Только и эти связи не помогли: через каких-то пять минут гетра ответила, и выяснилось, что никакой оранжево-коричневый (правый) носок не полку с одеждой не попал.
После чего оранжево-коричневый носок впал в отчаяние. Сначала он ни с кем не разговаривал, а только тосковал в углу полки, почти рядом с трусами. Те его не осуждали, хотя мысль о парном сосуществовании и казалась им нелепой. Они-то сами, по их словам, обладали двойственной природой или даже тройственной, трудно сказать. Как бы то ни было идея множественности, заключённая в их сущности, избавлялись их от необходимости искать себе пару.
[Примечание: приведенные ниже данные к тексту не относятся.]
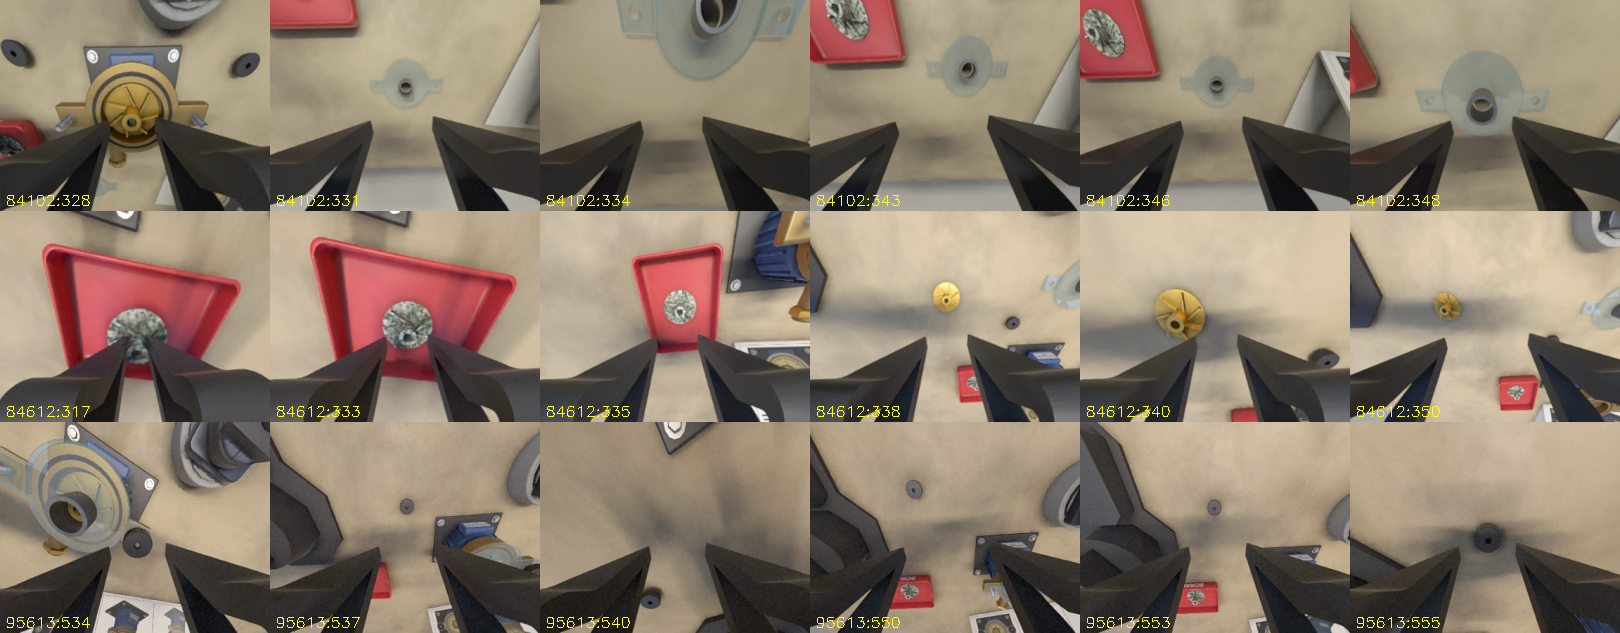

Но — и этим трусы отличались от колготок — они признавали, что кому-то пара может быть необходима, а потому не смеялись над одиноким левым носком.
Через несколько дней носок не выдержал своего тоскливого молчания и принялся жаловаться на одиночество.
— Я не боюсь, — говорил он, ни к кому специально не обращаясь, — что меня выбросят, что я окончу жизнь среди пищевых отходов или в горе строительного мусора. Нет, это меня не страшно. Но я остался один, мне не с кем свернуться уютным шариком… а ведь мы поругались, и я даже не помню почему! Ах, если б только мы не ругались! Если б только из-за этой глупости мы не перестали сворачиваться шариком, мы не расстались бы, он не потерялся бы!..
Трусы ему сочувствовали, хотя по природе своей они не склонны были к утешению других, но и к осуждению тоже не были склонны, потому они только сочувственно шевелились и молчали.
Колготки, гордящиеся своей неразлучной парностью, своей, как они называли это, недостаточностью, то и дело прерывали долгие жалобы носка своими презрительными замечаниями:
— Как можно быть таким жалким! Так сильно зависеть от своей второй половины! Его даже не пытаются выбросить, ему ничто не грозит! И всё же он жалуется! Ах, меня вполне устраивает одиночество!